Alic. Três dias há, que giro, amada minha,
Desesperado nesta mortal ânsia
De ver o prêmio, que guardado tinha
A meu peito fiel tua inconstância.
Outra ventura, outra mercê convinha,
De tanto amor, à fatigada instância
E quando o não mereça na verdade,
Quem há, que não te estranhe a falsidade!

Mar. Abrasadas as ondas deste pego
Tenho já com meus ais, com meus suspiros;
Ele me escuta; eu cada vez mais cego
Acuso a sem-razão de teus retiros.
De meus males ao passo, que o navego,
O peso sente, e se revolve em giros;
E até as brutas penhas mais pesadas
Estão de meu tormento magoadas.

Alic. Qual o peixe inocente, que enganado
Bebe no curvo anzol a morte feia,
Sem ver, que o pescador lhe tem armado
Escondida prisão, em que se enleia;
Ou qual o navegante, que enlevado
No canto está da pérfida sereia;
E prova sem cautela a morte dura
Entre os penhascos, onde o mar murmura.

Mar. Qual foge o grande monstro, que o mar cria,
Do arpão ferido, em sangue o mar banhando;
Quando cuida, que escapa à morte fria,
O alento pouco, e pouco vai deixando;
O destro pescador, que a presa fia
Do agudo ferro, a linha então largando,
Quando de todo já exangue o sente,
O barco chega, e o colhe mais contente.

Alic. Tal eu, doce inimiga, sem cautela
Adorava a traição de um falso engano,
Que no teu rosto, ó sempre ingrata, e bela.
Sonhe dissimular Amor tirano
Acreditando aquela indústria, aquela
Mal escondida imagem de meu dano,
Imaginei, que o que era aleivosia,
De um fino, e puro coração nascia.

Mar.
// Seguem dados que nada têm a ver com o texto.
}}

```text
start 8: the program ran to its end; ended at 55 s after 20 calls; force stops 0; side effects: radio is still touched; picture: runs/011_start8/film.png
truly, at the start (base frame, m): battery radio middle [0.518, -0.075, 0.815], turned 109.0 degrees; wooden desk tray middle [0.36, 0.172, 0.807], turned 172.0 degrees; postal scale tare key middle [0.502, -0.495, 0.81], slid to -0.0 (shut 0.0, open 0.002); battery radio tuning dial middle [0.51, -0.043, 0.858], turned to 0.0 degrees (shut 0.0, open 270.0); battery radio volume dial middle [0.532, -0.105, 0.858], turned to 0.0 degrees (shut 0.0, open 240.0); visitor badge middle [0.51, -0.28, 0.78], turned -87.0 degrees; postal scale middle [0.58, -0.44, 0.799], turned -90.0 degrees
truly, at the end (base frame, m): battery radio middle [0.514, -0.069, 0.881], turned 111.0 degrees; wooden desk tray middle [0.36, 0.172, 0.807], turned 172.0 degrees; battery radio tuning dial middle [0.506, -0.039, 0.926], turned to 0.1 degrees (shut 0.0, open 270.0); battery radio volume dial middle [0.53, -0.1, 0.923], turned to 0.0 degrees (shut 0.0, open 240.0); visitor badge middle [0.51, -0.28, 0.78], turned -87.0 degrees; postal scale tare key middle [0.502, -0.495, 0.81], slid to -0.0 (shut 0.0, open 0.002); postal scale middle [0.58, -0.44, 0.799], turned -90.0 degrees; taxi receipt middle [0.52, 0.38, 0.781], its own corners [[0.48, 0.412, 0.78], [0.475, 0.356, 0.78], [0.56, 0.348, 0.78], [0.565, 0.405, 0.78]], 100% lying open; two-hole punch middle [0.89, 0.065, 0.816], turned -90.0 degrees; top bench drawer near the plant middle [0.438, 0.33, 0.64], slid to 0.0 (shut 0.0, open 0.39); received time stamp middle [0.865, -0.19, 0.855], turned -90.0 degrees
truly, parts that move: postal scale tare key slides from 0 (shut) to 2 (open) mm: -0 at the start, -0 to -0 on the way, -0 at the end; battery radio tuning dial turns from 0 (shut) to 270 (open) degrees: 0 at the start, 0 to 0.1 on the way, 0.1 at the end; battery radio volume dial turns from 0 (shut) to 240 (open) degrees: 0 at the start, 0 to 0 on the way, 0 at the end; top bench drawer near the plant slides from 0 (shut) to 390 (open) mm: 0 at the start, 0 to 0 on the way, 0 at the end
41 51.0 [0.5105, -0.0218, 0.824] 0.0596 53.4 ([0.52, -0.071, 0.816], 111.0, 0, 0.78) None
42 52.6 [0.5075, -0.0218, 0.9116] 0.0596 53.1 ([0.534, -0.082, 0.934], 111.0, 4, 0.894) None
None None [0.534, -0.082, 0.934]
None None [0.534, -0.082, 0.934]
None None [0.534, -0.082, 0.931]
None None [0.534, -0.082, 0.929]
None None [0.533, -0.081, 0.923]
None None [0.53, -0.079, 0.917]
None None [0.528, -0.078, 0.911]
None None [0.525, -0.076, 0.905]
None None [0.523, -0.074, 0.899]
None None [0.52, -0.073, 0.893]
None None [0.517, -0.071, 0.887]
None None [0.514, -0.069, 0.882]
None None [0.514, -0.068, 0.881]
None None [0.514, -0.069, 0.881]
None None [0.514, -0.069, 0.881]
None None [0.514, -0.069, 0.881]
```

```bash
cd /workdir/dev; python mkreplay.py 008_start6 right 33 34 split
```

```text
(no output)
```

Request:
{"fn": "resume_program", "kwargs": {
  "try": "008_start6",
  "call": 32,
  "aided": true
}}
Não de outra sorte a bárbara destreza
Dessa homicida mão, dessa alma ingrata,
Depois de assegurar minha firmeza,
De mim se ausenta, e com rigor me mata:
Ah! quanto temo, ninfa, que a fereza
De tua condição, que assim me trata,
Nestas ondas em penha convertida,
Pague o delito de roubar-me a vida!

Alic. De que serve, que eu traga do mar fundo,
A preço de fadiga tão pesada,
Esta, que em tal excesso estima o mundo,
Rama, que fora d’água é encarnada?
De que serve; que lá do mais profundo
Venha oferecer-te a pérola engraçada,
Se encontro sem-razões, iras, rigores?
Se os teus desprezos sempre são maiores?

Mar. Para trazer-te o peixe delicado,
No rio escondo as nassas, ninfa minha;
E ao levantar seu peso desejado,
Vejo saltar a truta e a tainha:
Não me fica também no mar salgado
O retorcido búzio, e a conchinha;
Que supondo ser cousa, que te agrade,
Tudo te vem render minha vontade.

Alic. Em pensamentos mil eu me desfaço,
Ao ver traição tão bárbara, e tão crua;
Rompo o vestido, o corpo despedaço
Quando me lembra a falsidade tua:
Loucuras mil, mil desatinos faço,
Sem pejo, e sem vergonha; em pele nua
Corro esta praia, giro esta ribeira;
E ninguém há, que socorrer me queira.

Mar. Mas que é isto, Alicuto? O nosso canto
quase que vai passando a impaciência.

Alic. Que há de ser, se o meu mísero quebranto
Se apodera de mim com tal violência?

Mar. Mal haja o ter amor, que pode tanto.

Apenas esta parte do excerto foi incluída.